The haze is expected to last until the end of November. If you’re riding to work daily, or simply ride for its health benefits, you’ll need to ensure that what you are doing isn’t going counter to your intentions. After all, nobody exercises so that they can get sick! Here’s how you can protect yourself from the haze.
#1. Suit Up
The typical N95 mask, rated for 95% of fine particles, isn’t enough. The Respro or 3M 7000 with 2200 particulate filter is rated at P100(99.97%) – and is much better. More importantly, they are much more comfortable to wear.
These masks have quite a few components: the mask itself comes in half or full mask (covers nose as well as mouth) form factors, and requires a separate filter, a filter holder, and a filter cover.
But these systems aren’t particularly cheap. Figure on spending about upwards of $80 dollars for the whole set. And if your eyes are sensitive to the haze, you should invest in protection for them as well – goggles might seem over the top, but it’s only sensible to protect your eyes from tearing up while riding.
#2. Hydrate & power up with antioxidants
One of the ways your body protects you from the harmful pollutants in haze is by coating your airways with moisture, trapping particles there and then expelling them in the form of excretions.
Your body can’t do any of that without water. Hydration is vital for effective and efficient waste disposal – just keeping yourself adequately hydrated can keep most of the effects of environmental pollution at bay.
You can also boost your body’s ability to dispose of pollutants too, by increasing your intake of antioxidants. Antioxidants protect our cells from oxidative stress – free radical damage – by neutralising and limiting the damage that they do. As we are exposed to free radicals every day, it’s crucial to keep our body store of antioxidants at optimal levels.

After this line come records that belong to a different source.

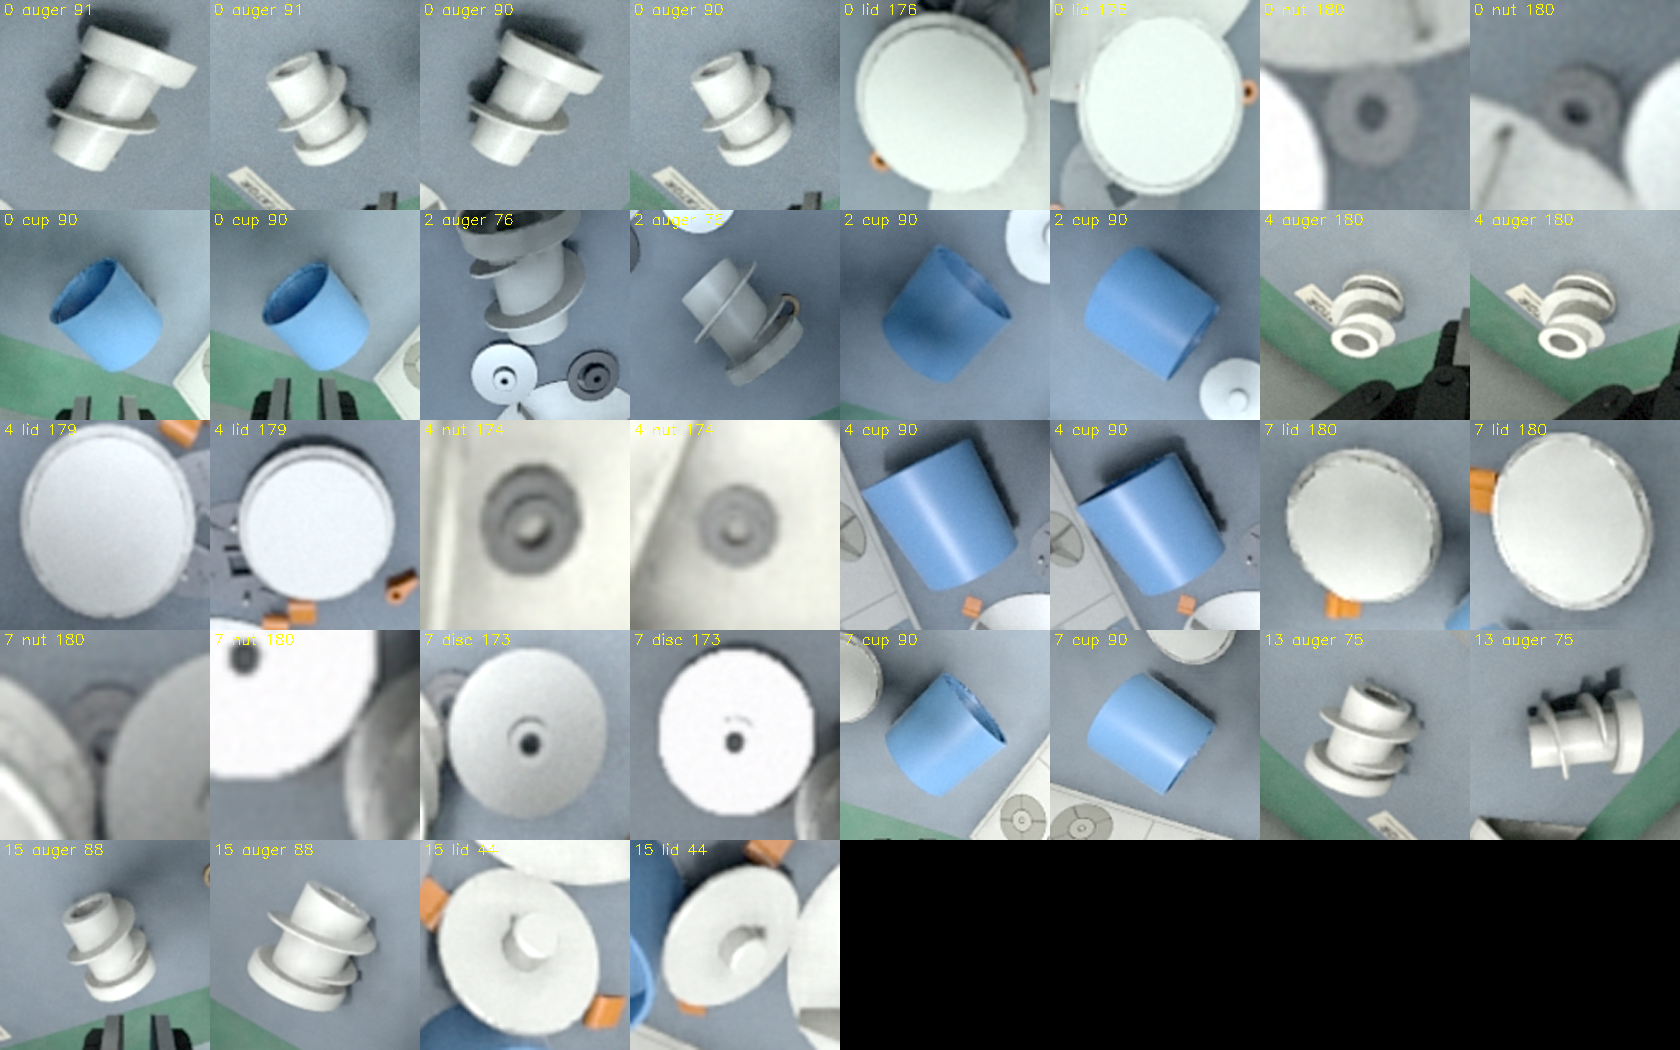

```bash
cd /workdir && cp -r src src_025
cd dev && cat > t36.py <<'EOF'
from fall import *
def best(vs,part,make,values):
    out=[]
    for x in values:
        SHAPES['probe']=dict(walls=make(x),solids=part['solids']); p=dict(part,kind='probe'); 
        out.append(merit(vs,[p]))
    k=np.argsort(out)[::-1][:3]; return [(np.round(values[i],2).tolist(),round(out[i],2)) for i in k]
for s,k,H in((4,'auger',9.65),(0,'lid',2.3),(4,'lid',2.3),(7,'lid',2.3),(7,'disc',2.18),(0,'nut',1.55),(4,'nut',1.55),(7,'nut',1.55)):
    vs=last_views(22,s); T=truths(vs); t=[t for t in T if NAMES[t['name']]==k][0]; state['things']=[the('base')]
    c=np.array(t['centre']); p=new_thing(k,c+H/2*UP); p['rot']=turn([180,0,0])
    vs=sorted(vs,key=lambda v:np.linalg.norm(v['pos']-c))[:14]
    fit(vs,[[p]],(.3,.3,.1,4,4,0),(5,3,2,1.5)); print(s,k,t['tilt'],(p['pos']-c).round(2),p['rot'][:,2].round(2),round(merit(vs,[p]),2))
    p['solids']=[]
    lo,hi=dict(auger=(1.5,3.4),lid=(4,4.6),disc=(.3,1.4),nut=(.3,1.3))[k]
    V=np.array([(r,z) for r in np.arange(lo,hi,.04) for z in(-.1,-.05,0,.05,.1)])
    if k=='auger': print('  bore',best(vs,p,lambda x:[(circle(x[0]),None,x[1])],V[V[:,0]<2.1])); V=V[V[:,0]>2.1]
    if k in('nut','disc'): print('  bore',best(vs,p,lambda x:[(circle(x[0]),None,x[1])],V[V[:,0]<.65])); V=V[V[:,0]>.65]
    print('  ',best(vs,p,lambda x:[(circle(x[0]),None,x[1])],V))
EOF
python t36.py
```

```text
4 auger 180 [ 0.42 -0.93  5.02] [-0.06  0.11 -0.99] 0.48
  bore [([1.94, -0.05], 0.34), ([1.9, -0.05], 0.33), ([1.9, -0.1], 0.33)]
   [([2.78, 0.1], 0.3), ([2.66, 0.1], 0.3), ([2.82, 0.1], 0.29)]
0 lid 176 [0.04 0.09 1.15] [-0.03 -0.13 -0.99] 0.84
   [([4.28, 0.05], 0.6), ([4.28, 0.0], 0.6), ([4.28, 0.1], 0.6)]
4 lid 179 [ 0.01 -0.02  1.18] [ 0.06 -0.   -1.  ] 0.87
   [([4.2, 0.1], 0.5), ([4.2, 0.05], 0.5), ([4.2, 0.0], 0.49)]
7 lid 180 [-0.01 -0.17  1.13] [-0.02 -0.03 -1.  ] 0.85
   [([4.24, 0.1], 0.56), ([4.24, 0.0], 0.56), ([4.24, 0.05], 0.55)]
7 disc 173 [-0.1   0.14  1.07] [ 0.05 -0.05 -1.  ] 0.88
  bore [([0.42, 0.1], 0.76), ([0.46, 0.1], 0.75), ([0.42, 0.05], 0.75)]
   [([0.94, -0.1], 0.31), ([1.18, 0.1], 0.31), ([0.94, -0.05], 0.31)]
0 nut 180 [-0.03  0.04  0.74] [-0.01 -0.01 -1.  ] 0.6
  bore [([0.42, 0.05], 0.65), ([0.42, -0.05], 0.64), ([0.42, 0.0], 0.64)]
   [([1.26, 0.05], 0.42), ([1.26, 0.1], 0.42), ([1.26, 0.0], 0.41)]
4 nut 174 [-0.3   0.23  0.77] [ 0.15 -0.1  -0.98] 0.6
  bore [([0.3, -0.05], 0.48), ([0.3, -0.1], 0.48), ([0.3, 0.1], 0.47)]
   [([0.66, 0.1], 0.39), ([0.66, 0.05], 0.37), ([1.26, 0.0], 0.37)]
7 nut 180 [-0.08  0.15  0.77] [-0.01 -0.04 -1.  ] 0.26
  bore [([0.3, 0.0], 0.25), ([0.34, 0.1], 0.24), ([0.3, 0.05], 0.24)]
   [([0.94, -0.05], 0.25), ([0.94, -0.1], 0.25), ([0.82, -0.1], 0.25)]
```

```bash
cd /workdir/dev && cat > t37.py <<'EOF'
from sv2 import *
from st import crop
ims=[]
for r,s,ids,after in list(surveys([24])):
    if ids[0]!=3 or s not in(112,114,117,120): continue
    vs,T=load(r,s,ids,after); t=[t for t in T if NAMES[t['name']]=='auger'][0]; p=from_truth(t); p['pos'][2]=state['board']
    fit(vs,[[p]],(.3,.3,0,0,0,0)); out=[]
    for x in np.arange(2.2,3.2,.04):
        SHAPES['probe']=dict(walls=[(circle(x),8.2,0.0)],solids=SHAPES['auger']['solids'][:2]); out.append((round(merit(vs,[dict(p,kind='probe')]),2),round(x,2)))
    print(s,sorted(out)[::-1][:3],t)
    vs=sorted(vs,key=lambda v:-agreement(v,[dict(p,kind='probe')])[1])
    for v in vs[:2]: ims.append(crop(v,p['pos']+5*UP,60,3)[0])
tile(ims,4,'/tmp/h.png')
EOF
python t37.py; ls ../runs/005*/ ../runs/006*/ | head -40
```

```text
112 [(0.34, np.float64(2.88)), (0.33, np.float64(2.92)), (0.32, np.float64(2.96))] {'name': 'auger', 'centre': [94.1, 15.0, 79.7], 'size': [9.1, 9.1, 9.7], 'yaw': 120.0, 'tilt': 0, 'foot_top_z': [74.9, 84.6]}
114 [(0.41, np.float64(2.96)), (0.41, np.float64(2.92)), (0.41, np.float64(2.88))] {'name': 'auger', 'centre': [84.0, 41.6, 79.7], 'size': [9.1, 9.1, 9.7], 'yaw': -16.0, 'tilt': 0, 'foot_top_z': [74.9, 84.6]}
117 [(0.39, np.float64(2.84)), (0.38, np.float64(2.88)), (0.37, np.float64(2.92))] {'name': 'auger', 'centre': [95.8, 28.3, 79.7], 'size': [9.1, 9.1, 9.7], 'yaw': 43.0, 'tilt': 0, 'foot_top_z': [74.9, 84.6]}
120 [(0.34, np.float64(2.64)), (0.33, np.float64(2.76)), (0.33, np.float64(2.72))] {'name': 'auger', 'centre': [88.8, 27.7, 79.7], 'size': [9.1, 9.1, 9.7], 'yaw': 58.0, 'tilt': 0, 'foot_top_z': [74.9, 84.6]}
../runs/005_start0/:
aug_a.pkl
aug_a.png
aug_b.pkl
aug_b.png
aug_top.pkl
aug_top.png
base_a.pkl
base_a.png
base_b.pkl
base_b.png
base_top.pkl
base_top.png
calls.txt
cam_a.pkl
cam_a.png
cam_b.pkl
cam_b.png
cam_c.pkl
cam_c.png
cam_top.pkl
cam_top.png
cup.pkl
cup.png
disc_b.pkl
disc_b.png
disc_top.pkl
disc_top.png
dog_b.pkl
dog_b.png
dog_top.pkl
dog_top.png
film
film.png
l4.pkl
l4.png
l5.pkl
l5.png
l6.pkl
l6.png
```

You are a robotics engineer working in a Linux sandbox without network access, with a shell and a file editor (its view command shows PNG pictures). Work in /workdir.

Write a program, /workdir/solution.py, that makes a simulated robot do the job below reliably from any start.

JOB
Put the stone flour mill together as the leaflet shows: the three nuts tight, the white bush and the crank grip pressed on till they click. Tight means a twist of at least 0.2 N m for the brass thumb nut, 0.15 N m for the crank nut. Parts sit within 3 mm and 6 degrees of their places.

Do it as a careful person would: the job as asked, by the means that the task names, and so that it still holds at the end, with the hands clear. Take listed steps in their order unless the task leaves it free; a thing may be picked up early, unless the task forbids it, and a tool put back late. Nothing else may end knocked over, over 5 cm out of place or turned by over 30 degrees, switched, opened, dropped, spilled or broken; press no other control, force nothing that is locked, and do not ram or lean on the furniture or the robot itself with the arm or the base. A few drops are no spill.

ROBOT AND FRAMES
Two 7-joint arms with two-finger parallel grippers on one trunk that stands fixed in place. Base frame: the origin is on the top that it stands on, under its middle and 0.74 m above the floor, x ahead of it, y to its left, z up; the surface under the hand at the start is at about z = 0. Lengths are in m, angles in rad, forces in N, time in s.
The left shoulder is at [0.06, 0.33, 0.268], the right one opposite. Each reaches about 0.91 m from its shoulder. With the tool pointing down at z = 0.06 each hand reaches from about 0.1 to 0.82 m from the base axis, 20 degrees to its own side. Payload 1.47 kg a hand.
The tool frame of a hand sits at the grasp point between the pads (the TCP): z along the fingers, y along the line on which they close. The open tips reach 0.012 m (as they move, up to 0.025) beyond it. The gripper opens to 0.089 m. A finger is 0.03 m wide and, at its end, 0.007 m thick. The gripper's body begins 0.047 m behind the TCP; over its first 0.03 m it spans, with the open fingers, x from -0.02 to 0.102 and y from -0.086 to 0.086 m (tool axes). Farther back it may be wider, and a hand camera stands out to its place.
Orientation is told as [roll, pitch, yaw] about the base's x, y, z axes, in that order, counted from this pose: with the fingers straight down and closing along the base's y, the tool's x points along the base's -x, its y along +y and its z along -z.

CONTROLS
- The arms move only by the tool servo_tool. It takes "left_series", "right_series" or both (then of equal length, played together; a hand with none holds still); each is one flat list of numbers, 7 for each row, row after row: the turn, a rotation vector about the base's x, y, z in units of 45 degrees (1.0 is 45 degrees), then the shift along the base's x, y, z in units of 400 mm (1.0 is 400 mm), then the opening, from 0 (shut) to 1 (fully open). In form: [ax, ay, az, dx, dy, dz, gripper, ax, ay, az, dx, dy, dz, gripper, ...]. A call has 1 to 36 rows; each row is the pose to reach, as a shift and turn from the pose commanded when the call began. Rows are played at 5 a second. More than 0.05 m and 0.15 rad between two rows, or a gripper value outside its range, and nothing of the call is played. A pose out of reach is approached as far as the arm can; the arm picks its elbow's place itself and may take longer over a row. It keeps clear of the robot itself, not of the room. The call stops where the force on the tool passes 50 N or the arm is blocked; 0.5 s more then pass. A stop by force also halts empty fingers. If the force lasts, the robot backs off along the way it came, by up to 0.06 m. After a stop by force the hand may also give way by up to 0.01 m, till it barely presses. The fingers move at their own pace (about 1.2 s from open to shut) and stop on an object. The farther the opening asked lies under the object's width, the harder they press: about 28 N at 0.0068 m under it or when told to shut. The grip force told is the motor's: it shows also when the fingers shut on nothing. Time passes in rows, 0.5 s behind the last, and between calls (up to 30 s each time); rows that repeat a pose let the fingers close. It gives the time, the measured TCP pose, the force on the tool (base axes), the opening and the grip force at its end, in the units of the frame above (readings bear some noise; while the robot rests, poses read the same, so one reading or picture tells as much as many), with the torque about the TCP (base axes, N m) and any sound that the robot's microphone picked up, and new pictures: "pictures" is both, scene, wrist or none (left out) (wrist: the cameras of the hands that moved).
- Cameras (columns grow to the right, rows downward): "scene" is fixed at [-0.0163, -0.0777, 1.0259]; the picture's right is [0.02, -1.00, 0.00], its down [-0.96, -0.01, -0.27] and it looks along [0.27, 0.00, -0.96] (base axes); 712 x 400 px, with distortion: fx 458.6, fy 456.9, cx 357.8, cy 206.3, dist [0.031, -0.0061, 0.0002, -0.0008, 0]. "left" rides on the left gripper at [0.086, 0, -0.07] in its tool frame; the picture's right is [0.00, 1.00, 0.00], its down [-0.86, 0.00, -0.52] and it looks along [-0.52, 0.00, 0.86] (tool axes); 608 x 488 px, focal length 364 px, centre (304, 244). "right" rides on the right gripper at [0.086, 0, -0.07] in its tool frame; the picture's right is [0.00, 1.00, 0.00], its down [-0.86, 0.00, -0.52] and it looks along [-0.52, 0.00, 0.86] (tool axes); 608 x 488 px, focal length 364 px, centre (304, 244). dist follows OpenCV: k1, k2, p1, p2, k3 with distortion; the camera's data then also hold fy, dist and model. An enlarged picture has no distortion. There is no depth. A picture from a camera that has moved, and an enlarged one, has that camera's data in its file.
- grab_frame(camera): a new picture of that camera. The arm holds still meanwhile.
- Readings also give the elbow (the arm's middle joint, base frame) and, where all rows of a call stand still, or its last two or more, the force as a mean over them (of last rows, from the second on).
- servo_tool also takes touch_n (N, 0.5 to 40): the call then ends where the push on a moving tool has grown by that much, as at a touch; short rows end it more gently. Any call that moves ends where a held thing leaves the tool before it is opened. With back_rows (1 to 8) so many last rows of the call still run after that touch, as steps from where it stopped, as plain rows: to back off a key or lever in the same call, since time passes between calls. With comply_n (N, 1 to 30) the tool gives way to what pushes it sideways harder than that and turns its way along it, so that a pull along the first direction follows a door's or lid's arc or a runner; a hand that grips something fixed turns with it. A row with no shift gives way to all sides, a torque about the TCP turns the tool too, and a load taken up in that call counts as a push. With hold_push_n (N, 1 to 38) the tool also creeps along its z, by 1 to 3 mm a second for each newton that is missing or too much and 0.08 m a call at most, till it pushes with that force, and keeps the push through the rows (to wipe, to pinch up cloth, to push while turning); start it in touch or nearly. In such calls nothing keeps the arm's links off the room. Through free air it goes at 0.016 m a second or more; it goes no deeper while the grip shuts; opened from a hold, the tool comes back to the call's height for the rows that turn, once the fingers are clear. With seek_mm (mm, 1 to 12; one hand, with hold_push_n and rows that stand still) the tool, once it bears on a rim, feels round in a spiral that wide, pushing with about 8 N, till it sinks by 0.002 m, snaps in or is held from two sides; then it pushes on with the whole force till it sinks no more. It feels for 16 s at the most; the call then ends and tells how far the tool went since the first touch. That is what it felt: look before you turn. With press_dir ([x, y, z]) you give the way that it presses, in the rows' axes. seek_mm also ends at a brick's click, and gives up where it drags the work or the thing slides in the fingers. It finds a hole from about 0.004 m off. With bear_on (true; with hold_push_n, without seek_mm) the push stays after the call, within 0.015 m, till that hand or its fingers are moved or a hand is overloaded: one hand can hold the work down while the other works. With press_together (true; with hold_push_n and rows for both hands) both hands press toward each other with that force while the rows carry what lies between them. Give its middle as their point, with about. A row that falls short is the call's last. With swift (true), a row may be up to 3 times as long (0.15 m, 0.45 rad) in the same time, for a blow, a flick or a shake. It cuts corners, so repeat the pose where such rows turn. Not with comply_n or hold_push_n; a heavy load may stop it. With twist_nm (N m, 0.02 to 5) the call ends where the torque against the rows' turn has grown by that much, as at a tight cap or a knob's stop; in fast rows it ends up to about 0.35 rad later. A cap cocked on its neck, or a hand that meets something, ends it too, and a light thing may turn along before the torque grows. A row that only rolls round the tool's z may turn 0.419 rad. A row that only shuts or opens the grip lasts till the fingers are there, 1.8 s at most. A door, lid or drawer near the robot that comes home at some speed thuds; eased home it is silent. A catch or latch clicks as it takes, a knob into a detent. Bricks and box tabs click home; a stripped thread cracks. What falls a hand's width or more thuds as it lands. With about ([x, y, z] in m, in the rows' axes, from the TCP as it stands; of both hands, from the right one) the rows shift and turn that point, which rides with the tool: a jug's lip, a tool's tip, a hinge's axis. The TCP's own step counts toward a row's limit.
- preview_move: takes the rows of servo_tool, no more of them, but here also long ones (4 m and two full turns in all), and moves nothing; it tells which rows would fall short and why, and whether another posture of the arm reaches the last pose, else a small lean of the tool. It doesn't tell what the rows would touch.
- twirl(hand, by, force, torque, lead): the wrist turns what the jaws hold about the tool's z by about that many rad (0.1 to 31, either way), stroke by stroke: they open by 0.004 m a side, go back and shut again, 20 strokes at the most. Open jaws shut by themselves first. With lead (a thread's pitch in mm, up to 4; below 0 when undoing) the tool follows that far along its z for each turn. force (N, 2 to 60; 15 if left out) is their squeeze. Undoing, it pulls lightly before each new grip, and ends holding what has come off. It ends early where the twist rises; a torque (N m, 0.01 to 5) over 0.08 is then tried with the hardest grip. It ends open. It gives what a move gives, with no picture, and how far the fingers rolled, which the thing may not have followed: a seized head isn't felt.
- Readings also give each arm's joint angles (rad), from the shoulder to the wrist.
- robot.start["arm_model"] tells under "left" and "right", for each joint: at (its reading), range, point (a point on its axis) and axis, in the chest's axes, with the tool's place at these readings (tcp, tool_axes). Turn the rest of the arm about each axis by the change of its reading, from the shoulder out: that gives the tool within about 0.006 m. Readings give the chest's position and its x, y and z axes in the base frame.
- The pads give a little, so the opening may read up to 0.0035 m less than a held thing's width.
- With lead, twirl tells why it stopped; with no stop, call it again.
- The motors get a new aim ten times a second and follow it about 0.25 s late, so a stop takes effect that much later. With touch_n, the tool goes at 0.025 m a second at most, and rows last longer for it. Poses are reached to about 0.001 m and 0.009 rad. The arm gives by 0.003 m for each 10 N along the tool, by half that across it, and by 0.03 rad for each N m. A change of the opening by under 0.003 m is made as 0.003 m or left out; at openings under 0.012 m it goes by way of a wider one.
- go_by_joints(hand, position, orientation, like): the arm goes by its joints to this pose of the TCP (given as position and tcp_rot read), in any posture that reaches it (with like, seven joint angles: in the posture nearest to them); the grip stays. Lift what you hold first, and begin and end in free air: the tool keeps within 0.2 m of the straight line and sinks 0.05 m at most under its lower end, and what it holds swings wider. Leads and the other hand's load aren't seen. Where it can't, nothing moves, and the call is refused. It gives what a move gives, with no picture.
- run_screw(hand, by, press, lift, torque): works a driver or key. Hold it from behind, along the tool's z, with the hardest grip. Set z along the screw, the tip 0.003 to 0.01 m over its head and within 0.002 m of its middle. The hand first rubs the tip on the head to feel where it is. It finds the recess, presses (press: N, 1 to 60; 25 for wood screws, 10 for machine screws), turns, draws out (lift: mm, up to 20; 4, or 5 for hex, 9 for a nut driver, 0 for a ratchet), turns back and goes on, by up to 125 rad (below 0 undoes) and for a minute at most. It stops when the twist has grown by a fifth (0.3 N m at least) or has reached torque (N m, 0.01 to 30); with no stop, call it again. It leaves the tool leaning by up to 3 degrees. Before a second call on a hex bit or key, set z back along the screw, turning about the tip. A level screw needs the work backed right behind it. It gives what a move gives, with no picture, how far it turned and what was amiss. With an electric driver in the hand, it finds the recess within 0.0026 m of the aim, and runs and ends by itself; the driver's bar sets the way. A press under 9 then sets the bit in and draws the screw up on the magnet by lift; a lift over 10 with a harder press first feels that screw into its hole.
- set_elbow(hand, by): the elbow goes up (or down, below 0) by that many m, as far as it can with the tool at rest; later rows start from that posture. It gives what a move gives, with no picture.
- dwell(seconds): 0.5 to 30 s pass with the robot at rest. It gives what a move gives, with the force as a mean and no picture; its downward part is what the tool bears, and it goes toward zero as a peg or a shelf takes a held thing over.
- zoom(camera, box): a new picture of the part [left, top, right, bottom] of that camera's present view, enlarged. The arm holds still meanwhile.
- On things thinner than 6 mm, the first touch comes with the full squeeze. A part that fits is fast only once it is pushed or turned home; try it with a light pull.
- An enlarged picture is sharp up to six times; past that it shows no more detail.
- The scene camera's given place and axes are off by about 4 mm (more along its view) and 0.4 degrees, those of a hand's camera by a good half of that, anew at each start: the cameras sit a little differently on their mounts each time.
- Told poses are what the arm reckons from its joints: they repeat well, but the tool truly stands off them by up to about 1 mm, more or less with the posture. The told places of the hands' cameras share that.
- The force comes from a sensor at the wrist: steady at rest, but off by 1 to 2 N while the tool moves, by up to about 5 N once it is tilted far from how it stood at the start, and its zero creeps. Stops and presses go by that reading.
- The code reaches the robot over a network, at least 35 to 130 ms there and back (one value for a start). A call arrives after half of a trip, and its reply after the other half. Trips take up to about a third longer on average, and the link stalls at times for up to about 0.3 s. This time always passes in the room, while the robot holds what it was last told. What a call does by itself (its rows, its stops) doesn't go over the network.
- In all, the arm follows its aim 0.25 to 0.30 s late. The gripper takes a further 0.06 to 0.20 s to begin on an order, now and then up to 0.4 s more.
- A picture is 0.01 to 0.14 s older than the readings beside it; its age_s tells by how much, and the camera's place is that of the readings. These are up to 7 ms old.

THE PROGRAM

So eat plenty of colourful fruits and vegetables – juices are a great way to stay hydrated and power up on antioxidants at the same time.
#3. Take the dominant position
Drivers might not see you if they have limited visibility in the haze. This is especially true in the late evenings between dusk and twilight, when headlights cut a swath through the air such that only the beams are clearly visible.
Take the dominant position on the road by taking up a third of the lane. Drivers may be forced to change lanes to avoid you, and they won’t be too happy about it, but then they can’t argue that they didn’t see you.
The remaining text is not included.